Postprzez Kilerek7 » 23 lip 2024, 17:31

cichy202 napisał(a):Czy ja dobrze rozumiem że zrezygnowałeś z ostatniego roku gwarancji przez parę groszy za wymianę oleju? <lol>


To nie jest tak, że straciłem gwarancję, do najbliższego ASO mam 130km, ponad 2000 zł było z wymianę oleju i flitrów, gdzie znajomy oryginalnie w swoim warsztacie wlał mi oryginalny olej Mazdy i filtry za kilka stówek, a mając fakturę, gwarancja nadal obowiązuje, nie ma obowiązku wymiany olejów w ASO. Oni tam mega zdzierają, a znam dużo przypadków, gdzie z usterką ludzie jechali, to albo źle zrobili i skasowali, albo nie wymienili nic a i tak skasowali, jeszcze wyszukiwali inne cuda.

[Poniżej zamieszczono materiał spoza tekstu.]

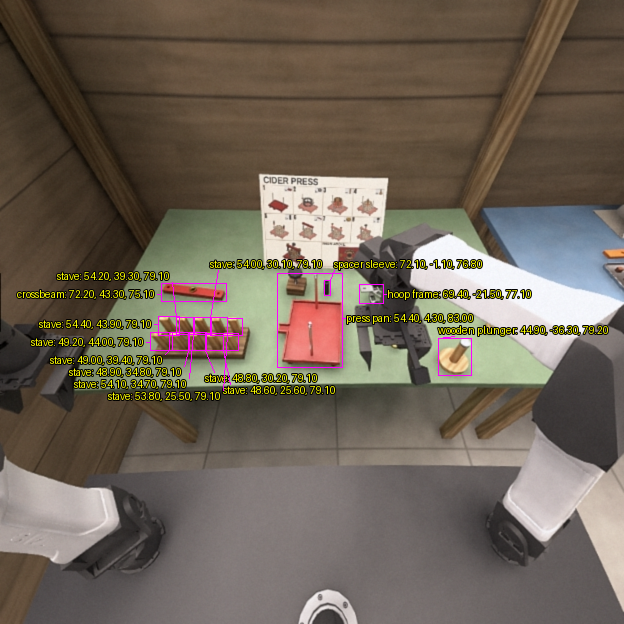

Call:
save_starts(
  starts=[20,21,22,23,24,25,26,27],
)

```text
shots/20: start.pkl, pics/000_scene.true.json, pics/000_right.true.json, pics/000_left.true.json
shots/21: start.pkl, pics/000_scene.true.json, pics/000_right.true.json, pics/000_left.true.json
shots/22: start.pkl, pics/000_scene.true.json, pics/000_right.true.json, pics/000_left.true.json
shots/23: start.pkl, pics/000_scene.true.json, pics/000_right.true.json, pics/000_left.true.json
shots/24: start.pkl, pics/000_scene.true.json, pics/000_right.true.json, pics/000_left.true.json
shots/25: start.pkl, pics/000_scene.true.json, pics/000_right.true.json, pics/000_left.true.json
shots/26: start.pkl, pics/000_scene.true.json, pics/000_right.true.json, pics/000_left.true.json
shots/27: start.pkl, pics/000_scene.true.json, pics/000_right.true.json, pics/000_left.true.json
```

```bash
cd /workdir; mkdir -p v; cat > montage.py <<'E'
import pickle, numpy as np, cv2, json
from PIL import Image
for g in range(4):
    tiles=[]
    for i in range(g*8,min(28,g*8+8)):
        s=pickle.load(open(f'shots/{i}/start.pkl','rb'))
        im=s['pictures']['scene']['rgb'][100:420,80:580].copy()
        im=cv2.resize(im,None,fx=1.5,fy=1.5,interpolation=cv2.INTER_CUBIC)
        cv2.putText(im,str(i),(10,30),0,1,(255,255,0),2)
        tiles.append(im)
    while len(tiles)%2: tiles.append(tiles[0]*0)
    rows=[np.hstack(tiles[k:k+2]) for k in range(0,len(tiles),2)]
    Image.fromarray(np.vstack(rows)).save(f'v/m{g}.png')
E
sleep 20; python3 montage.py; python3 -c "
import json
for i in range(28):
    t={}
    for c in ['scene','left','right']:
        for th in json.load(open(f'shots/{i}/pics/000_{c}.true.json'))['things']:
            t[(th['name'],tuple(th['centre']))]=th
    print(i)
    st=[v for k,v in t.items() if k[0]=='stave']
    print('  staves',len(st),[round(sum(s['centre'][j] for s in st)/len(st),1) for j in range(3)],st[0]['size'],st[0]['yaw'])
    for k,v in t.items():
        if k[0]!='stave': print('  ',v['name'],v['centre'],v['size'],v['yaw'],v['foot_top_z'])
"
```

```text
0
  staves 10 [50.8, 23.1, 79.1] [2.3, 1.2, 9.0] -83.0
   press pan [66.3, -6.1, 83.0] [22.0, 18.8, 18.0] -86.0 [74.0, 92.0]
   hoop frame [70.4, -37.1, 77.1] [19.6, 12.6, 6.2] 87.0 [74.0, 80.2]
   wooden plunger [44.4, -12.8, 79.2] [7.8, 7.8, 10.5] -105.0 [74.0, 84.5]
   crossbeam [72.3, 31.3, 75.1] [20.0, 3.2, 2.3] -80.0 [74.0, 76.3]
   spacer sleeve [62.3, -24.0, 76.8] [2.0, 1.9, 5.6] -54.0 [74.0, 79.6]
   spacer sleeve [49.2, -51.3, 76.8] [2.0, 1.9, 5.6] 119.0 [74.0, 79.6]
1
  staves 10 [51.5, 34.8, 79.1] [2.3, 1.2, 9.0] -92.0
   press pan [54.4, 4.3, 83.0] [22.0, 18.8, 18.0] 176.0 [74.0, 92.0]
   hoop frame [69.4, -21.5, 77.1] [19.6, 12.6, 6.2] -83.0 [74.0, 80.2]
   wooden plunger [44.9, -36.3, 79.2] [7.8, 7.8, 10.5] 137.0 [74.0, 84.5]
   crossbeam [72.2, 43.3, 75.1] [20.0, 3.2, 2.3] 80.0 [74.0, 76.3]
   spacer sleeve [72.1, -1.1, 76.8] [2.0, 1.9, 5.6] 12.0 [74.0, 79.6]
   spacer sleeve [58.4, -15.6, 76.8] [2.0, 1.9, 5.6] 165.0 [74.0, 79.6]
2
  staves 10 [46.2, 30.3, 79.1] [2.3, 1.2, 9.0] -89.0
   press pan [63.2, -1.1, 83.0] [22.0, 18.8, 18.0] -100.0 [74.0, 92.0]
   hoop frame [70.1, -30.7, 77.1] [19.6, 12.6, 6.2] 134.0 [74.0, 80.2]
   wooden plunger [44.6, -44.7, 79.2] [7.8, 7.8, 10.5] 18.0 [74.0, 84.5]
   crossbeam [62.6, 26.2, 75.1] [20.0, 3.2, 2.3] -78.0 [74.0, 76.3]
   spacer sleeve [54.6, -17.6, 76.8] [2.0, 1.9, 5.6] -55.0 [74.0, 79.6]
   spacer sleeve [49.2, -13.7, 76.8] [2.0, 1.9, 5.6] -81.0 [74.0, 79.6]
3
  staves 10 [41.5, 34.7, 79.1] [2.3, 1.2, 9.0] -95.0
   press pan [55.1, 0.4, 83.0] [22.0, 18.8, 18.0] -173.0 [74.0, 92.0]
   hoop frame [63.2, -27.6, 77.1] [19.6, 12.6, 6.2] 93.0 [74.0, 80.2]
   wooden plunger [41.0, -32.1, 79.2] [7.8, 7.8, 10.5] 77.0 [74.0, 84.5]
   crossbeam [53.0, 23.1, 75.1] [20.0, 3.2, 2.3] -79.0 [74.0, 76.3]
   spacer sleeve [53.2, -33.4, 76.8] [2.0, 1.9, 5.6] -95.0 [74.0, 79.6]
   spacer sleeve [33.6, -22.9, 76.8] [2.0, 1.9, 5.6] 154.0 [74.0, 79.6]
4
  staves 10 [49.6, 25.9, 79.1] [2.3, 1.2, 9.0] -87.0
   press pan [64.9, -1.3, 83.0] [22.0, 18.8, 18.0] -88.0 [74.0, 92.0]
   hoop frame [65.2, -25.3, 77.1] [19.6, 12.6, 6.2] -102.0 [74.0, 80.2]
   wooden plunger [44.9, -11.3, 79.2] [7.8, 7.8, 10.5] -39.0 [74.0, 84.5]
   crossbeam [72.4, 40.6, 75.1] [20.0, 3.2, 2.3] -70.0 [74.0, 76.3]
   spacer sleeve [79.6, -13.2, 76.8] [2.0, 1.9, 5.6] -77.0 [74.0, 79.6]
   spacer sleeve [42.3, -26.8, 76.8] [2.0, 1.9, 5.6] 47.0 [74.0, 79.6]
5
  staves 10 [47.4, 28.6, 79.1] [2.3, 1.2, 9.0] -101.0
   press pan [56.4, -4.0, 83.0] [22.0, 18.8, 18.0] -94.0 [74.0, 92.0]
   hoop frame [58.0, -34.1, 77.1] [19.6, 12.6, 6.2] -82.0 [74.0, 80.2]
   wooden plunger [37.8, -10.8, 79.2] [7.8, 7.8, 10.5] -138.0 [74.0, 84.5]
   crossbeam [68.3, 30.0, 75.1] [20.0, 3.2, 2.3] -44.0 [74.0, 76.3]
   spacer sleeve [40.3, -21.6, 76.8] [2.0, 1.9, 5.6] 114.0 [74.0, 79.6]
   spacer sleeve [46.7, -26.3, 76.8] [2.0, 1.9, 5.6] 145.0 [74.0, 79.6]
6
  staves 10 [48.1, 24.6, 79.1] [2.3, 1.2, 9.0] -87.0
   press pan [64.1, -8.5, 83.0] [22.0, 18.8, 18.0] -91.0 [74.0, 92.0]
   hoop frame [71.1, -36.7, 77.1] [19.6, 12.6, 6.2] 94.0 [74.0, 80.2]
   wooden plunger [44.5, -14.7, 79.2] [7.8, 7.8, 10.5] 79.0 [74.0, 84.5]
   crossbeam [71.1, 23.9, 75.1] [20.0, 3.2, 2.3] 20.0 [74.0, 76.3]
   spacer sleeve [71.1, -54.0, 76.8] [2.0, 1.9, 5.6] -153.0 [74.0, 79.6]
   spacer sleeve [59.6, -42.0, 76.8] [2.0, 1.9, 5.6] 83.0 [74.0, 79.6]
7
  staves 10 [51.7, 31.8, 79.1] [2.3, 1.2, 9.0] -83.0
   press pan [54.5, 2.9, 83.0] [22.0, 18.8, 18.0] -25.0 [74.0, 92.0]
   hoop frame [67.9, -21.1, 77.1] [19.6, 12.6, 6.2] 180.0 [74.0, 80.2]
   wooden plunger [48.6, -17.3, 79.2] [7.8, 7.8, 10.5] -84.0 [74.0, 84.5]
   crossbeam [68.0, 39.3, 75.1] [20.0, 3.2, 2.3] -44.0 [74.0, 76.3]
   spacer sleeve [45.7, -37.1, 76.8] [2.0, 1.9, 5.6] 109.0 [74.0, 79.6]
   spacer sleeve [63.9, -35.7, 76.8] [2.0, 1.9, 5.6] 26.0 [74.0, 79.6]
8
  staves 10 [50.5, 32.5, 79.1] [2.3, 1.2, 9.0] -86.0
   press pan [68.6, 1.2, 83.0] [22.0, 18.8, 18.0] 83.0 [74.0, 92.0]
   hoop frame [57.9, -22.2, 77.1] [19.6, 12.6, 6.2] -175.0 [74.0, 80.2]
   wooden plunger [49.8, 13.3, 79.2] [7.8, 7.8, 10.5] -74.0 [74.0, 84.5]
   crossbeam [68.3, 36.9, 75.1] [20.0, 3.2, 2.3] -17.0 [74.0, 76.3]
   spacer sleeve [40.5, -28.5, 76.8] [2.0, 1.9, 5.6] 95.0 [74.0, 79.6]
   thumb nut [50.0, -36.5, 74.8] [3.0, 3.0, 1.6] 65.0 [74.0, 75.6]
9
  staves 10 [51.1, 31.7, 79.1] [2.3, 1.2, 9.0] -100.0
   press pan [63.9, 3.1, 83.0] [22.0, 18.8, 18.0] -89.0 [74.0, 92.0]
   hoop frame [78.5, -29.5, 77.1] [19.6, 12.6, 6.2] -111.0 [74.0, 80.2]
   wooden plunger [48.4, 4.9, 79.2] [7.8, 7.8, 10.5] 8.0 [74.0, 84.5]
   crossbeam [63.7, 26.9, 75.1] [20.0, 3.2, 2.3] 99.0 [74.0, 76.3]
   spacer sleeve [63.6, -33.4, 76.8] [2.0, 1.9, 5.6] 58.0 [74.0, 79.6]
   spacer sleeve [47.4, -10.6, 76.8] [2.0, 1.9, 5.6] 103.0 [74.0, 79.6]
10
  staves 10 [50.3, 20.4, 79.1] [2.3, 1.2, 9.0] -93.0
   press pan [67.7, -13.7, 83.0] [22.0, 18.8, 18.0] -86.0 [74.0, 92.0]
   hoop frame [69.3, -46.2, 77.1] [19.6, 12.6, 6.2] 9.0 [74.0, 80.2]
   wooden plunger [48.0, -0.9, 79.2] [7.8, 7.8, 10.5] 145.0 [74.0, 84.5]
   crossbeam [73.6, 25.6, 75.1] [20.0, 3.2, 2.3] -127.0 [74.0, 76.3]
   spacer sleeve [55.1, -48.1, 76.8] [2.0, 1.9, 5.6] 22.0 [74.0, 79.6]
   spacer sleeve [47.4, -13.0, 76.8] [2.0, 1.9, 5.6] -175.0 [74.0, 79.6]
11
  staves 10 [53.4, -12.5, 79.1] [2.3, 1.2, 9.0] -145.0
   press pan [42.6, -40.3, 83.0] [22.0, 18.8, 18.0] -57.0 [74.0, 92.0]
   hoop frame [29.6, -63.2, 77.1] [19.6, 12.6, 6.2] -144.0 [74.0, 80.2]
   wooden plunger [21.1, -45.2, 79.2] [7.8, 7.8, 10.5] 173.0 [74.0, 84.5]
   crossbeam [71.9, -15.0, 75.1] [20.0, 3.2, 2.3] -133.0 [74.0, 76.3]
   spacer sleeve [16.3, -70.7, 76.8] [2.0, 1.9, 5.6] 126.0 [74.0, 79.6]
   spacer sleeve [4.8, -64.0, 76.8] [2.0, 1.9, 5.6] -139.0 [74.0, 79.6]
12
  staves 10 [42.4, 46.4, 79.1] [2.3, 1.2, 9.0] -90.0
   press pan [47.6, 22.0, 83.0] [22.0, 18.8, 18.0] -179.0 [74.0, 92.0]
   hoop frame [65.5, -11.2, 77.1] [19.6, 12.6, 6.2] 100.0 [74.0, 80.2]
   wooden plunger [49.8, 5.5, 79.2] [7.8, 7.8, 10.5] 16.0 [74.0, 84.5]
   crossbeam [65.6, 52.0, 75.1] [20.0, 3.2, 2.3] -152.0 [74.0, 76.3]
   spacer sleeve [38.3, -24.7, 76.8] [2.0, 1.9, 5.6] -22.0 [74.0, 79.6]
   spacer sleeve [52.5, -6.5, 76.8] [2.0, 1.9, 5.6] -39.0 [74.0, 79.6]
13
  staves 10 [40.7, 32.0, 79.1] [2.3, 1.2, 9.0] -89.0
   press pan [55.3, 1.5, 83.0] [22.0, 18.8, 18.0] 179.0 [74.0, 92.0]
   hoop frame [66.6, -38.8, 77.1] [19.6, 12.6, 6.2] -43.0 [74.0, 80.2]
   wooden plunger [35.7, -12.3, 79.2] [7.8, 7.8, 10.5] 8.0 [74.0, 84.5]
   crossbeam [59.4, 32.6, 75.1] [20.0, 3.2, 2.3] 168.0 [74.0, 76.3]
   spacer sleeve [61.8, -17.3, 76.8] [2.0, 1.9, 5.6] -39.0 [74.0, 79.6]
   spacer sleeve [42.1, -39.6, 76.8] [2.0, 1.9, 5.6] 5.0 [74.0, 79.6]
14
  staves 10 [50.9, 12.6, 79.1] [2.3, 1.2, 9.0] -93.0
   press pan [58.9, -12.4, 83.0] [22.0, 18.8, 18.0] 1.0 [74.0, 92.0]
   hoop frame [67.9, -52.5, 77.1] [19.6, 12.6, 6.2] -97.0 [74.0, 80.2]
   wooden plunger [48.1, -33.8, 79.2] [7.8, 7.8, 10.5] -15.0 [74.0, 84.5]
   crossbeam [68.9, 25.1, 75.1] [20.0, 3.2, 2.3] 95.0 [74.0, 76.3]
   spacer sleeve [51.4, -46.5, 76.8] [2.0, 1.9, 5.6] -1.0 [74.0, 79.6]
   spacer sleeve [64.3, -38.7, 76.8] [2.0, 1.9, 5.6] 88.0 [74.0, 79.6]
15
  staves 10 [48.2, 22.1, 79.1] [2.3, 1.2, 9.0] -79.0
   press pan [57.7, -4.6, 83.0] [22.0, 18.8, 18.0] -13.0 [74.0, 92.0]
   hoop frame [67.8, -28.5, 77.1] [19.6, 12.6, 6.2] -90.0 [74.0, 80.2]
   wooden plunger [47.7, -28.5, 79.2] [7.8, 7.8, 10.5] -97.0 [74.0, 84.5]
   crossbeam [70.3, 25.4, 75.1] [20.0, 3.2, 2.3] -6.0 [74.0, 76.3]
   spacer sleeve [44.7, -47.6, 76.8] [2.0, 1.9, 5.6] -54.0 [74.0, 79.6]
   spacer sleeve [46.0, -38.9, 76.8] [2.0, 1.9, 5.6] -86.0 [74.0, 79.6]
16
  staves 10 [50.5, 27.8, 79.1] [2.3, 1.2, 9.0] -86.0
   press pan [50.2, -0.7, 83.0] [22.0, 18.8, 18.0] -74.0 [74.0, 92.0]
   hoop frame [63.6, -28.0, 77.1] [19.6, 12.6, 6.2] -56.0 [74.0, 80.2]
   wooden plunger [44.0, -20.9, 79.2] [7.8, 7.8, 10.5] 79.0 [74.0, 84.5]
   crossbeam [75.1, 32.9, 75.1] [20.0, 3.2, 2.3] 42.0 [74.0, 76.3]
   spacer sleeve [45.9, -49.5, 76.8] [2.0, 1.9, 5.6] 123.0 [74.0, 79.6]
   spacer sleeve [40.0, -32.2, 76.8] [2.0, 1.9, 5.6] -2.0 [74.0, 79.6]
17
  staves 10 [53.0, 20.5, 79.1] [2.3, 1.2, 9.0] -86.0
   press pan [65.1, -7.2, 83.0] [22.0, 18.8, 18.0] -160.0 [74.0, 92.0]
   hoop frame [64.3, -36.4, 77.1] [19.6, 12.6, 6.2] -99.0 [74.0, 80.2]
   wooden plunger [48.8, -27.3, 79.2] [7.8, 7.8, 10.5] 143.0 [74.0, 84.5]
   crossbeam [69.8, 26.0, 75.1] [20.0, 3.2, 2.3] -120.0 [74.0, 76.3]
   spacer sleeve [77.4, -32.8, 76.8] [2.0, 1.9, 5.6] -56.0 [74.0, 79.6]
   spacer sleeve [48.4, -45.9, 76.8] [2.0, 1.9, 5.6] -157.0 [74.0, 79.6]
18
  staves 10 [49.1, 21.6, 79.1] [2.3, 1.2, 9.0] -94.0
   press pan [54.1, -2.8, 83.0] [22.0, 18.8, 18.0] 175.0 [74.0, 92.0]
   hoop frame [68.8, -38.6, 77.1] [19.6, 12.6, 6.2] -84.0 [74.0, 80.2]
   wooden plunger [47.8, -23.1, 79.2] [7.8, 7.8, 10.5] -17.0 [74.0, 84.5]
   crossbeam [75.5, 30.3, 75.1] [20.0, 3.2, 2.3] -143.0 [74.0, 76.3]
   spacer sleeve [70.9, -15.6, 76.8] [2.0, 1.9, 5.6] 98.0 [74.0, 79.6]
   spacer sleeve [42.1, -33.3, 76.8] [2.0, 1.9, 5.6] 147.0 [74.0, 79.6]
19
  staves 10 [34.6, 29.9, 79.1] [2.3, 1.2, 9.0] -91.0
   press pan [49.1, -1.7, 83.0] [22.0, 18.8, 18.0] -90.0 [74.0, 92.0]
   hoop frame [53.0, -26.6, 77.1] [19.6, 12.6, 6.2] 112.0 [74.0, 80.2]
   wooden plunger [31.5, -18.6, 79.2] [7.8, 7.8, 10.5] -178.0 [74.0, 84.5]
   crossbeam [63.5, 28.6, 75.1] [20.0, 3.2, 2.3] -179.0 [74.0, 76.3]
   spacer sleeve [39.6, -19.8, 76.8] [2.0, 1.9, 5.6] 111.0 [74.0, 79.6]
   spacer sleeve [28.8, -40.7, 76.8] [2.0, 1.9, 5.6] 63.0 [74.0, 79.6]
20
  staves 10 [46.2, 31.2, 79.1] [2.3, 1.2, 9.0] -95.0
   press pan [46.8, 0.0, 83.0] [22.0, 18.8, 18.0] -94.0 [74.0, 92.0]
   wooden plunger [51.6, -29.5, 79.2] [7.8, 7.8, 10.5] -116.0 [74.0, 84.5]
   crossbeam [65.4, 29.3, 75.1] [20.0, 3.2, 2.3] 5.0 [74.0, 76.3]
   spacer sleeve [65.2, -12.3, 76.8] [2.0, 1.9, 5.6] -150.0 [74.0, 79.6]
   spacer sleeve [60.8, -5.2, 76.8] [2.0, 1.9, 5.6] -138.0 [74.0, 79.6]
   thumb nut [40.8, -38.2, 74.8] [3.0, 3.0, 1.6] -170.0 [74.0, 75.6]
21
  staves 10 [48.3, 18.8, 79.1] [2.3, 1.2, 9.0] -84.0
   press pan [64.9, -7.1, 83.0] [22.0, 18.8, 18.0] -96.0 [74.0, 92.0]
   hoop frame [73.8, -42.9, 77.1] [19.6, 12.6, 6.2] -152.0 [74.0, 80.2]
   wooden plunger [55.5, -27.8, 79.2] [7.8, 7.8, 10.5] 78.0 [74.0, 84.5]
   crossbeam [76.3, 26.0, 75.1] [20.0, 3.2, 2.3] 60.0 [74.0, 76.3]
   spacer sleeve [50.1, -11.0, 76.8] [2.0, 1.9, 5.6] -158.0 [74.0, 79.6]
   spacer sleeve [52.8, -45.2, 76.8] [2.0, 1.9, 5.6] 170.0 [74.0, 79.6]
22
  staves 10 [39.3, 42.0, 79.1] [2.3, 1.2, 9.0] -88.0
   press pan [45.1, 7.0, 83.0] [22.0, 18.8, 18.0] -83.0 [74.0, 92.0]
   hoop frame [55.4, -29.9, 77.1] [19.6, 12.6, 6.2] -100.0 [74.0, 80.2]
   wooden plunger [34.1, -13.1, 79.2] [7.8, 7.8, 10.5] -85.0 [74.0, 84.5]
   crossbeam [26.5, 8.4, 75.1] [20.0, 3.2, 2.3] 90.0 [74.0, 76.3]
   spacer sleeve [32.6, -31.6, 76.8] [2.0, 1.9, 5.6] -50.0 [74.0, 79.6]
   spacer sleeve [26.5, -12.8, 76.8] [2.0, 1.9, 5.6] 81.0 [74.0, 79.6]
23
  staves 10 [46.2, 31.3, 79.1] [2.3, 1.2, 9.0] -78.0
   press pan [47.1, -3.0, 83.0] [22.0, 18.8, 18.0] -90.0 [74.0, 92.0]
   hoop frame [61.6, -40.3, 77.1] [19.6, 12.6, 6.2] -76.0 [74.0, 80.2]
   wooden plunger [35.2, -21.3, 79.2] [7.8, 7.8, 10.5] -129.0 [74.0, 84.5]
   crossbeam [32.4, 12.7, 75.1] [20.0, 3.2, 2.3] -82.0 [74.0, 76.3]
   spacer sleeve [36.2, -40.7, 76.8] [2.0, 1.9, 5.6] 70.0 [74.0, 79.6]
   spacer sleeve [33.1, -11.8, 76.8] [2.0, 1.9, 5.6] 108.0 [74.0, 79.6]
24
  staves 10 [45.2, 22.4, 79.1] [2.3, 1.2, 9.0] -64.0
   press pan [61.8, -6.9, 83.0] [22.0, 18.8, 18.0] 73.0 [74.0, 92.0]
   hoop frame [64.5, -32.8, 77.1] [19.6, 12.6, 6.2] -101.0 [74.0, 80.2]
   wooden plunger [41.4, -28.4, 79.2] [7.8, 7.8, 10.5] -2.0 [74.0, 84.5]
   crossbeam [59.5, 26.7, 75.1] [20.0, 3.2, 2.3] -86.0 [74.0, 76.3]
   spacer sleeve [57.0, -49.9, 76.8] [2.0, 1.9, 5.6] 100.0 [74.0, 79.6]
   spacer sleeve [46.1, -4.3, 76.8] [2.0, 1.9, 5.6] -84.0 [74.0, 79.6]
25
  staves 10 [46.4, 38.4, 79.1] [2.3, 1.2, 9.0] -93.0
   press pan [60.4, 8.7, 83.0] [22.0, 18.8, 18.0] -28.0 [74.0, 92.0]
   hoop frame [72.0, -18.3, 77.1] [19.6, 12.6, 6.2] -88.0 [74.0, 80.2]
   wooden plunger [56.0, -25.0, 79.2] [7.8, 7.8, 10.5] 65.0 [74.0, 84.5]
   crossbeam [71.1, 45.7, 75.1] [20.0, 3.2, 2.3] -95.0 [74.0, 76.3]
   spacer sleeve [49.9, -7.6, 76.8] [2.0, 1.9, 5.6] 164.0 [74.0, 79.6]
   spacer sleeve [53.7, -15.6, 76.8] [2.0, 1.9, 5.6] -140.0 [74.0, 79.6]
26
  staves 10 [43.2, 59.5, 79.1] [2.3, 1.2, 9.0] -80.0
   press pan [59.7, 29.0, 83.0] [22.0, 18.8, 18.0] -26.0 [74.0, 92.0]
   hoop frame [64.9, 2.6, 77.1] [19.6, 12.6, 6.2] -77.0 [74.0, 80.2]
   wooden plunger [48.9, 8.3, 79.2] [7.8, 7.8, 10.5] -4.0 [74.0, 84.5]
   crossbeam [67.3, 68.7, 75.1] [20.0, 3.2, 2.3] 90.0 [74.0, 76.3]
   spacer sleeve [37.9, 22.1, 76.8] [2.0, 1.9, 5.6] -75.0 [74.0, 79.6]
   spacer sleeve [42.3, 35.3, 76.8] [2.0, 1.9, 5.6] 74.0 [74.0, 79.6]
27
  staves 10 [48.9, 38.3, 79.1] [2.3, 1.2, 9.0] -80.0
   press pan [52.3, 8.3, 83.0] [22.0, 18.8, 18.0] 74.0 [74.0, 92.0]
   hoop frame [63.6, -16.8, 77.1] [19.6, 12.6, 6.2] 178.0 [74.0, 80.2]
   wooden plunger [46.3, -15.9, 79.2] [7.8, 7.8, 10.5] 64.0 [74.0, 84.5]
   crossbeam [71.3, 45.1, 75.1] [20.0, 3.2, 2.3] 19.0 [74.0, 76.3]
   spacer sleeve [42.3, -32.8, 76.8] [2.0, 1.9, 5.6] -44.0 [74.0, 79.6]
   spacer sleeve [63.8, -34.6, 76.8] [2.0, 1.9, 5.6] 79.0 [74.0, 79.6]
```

Jeśli chodzi o tą awarię, właśnie trochę podzwoniłem, najpierw pojechałem do znajomego mechanika, podpiął pod komputer i wyszedł błąd numer: P0AB9 czyli nie działa układ hybrydowo/elektryczny, dodatkowo akumulator sprawdziliśmy i był naładowany, tylko nie idzie ładowanie do niego, na ekranie jak macie monitor przepływu energii, to w ogóle nie ma tych kresek co się poruszają w trakcie jazdy, że się ładuje. Generalnie powiedział, mi, że akumulator ma mocy na kilkanaście km i do Poznania nie dojadę, wspomaganie też nie działa, bo układy istop i inne nie działają.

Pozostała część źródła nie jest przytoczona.